In June 2000, US President Bill Clinton and British Prime Minister Tony Blair unveiled what amounted to a "rough draft" of the deciphered complex makeup of human genetics, an essential milestone to cracking the genetic code that makes up human life.
Work on the mapping of the human genome, whose completion was announced in April 2003, was heavily dependent on advanced computing for the data intensive task of mapping the sequence of 3 billion base gene pairs in humans.
Ironically, getting that genetic data into the hands of biomedical researchers has created another major computer quandary: the need for even more advanced systems that can keep up with an increasing number of disease subcategories being discovered through genetic research.
The US National Cancer Institute took on the task of addressing that issue in 2003 by launching what it calls the largest IT project in the history of biomedical research. The NCI created what is, in essence, a world wide web of cancer research.
The new Cancer Biomedical Informatics Grid, or caBIG, promises to help researchers, physicians and patients to better share more-detailed information about diseases and thus speed the development of new drugs and treatments for them.
The government-funded effort cost about US$20 million a year, the NCI said.
To date, 42 of the institute's 63 national cancer centres are either linked to the caBIG grid or are installing the necessary infrastructure to participate. Many are already building applications that can be shared by members of the grid.
The need for wider data sharing became obvious as genetics research found more sub-categories of cancers that would require specific treatment methods.
Cancer researchers quickly saw the need to assemble as much information as possible to help in the development of new disease-specific treatment options. So, to broaden the number of data sources, the NCI has begun expanding the grid to include the community hospitals and physicians that treat 80 per cent of US cancer patients.
Interoperability
Project backers said that researchers decided early on to focus on improving interoperability rather than forcing research organisations to standardise on expensive new IT systems and software.
To accomplish that, the developers used the Globus Toolkit, a set of open source tools for building grid systems and applications that run on top of web services that are open for anyone with a node on the system. The Globus tools are distributed by the Globus Alliance.
Developers also created a collection of tools that serve up semantic descriptions of vocabulary and data so that both humans and machines can interpret data from dissimilar systems. And a common security model was built to allow research centres to run caBIG as a distributed infrastructure that lets each participant create individual policies to determine who can author or access data.
In addition, Ken Beutow, director of NCI's Center for Bioinformatics, said the NCI has set up "workspaces" -- groups of people that meet regularly to discuss specific domains of work like tissue banks and pathology tools. The workspace groups provided input on building the common vocabularies and data elements, he said.

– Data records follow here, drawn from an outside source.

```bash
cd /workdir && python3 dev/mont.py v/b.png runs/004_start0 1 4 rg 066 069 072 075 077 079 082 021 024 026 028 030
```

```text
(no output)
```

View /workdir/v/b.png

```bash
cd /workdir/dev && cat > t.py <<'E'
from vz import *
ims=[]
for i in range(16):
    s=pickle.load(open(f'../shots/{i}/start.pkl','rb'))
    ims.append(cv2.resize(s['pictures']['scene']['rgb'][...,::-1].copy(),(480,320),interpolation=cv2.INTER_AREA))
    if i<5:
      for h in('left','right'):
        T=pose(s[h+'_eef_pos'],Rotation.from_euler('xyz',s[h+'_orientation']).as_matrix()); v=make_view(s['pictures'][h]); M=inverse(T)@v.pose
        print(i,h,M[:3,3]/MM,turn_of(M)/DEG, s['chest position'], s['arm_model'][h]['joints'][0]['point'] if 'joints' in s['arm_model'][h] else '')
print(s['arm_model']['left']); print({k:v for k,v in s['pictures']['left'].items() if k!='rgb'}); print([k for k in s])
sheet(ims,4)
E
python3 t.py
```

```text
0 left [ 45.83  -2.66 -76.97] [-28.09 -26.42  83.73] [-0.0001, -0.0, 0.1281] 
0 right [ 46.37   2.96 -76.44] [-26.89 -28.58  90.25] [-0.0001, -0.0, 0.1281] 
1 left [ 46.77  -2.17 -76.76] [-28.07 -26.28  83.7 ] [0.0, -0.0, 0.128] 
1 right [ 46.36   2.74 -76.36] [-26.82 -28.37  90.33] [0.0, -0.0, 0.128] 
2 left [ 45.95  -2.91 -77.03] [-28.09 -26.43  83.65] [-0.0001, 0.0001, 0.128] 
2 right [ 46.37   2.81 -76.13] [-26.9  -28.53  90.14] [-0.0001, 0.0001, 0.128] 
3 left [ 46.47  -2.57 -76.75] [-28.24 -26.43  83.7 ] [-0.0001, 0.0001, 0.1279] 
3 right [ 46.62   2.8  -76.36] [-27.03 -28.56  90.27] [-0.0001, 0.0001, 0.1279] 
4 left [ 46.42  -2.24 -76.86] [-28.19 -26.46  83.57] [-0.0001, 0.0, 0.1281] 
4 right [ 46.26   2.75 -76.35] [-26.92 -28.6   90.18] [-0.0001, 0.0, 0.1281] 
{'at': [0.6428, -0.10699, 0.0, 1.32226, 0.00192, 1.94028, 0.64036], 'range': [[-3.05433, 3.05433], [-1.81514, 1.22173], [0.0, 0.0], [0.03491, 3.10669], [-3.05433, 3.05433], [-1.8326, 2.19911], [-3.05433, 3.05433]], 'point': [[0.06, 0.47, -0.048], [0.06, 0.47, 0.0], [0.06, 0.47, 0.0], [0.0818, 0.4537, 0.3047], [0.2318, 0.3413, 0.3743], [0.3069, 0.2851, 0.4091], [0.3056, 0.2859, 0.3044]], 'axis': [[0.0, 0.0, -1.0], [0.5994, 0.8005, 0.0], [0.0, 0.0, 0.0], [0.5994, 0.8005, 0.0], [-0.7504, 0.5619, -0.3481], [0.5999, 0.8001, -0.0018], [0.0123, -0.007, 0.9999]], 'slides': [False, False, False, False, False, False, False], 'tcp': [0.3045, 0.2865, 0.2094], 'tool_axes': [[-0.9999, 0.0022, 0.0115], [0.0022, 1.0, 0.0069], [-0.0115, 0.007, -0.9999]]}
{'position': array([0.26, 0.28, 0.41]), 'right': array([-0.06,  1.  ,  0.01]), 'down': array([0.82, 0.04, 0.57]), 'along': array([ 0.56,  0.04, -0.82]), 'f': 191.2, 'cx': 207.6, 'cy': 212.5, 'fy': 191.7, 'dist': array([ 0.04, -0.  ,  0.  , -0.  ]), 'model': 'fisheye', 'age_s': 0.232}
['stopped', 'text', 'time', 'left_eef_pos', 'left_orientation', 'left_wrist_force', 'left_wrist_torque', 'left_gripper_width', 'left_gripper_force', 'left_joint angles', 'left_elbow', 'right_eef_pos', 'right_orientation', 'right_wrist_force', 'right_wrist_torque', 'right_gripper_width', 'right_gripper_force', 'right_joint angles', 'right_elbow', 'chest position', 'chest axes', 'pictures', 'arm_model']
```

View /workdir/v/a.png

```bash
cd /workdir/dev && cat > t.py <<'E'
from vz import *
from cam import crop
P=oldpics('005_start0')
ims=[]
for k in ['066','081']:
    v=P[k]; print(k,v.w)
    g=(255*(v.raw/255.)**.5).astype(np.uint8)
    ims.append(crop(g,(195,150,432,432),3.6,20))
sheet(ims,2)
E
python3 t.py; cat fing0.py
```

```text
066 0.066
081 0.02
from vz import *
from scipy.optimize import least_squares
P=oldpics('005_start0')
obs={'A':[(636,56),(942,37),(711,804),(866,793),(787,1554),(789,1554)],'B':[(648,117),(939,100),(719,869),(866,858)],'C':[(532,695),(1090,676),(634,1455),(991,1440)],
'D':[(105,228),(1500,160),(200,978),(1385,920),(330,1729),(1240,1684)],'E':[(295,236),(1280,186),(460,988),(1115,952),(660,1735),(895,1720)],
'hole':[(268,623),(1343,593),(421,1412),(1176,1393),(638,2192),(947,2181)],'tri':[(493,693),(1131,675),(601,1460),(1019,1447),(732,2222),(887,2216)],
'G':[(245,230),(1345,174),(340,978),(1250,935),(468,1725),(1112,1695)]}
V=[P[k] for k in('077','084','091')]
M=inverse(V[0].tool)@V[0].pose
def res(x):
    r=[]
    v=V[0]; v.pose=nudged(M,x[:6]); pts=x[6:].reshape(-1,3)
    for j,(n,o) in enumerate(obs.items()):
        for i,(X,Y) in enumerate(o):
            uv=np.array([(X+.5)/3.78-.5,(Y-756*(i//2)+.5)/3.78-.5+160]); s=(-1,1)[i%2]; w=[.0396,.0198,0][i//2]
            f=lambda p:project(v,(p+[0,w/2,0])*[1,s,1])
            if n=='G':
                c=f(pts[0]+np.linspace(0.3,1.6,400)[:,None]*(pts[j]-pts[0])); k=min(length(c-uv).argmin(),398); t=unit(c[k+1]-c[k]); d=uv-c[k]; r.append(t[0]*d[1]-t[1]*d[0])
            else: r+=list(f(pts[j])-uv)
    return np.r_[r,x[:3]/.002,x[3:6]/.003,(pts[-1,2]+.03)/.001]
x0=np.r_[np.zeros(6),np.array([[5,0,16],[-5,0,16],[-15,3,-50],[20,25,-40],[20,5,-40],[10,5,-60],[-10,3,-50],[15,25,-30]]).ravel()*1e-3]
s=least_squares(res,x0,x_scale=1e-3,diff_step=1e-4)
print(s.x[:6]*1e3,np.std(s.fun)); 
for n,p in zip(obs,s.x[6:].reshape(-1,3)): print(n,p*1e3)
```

Robert Annechiarico, director of cancer centre information systems at Duke University, which has already helped build applications for the grid, said that creating the common data elements is especially important in the academic world. "Academic medical centers are a community of fiefdoms bound together by a common parking problem," he said.
Researchers at Duke contributed to the development of two caBIG applications, the Cancer Central Clinical Database and the Cancer Central Clinical Participant Registry.
The latter application, a web-based tool for managing clinical trials data across multiple cancer centres, can provide researchers with access to records about patients suffering from one of the new subcategories of cancer.
"Where I might see five patients a year with a particular disease, now I can see 50," Annechiarico said.
Duke is using the former application in a $6.8 million research project, funded by the US Department of Defense's Breast Cancer Research Program, to study how genomic profiling can be used to guide treatment plans for women with newly diagnosed breast cancer, he said.
In addition to expanding access to specific data sets, caBIG can increase the safety of clinical trials for patients, according to Warren Kibbe, director of bioinformatics at the Robert H. Lurie Comprehensive Cancer Center at Northwestern University in Illinois.
For example, he said, development of a caBIG clinical trials management application would allow researchers to determine the adverse effects of a single medication used in multiple clinical trials. "That is one example of how caBIG is starting to touch patients in a way that hasn't been possible," Kibbe said.
The open-source Patient Study Calendar application now in development at the centre will be used for patients on clinical trials. Among other things, the application will be able to tell patients how much medication to take and when.
The single application could define patient management parameters, eliminating the problem caused when people with different types of training - a surgeon versus an oncologist, for example - may interpret rules differently, Kibbe said.
Implementing caBIG has not been without challenges, according to an NCI-commissioned review of the project that was released late last year.
The report found that over the life of the effort -- from 2003-2007 -- developers have not focused enough on the needs of end users, and have too often released buggy products.
Beutow said the report prompted the NCI to "redouble" its efforts to provide better technical support to users. The agency now sends updates on the program to user e-mail lists, has created web sites with caBIG information, and launched a telephone help line to provide technical support to users.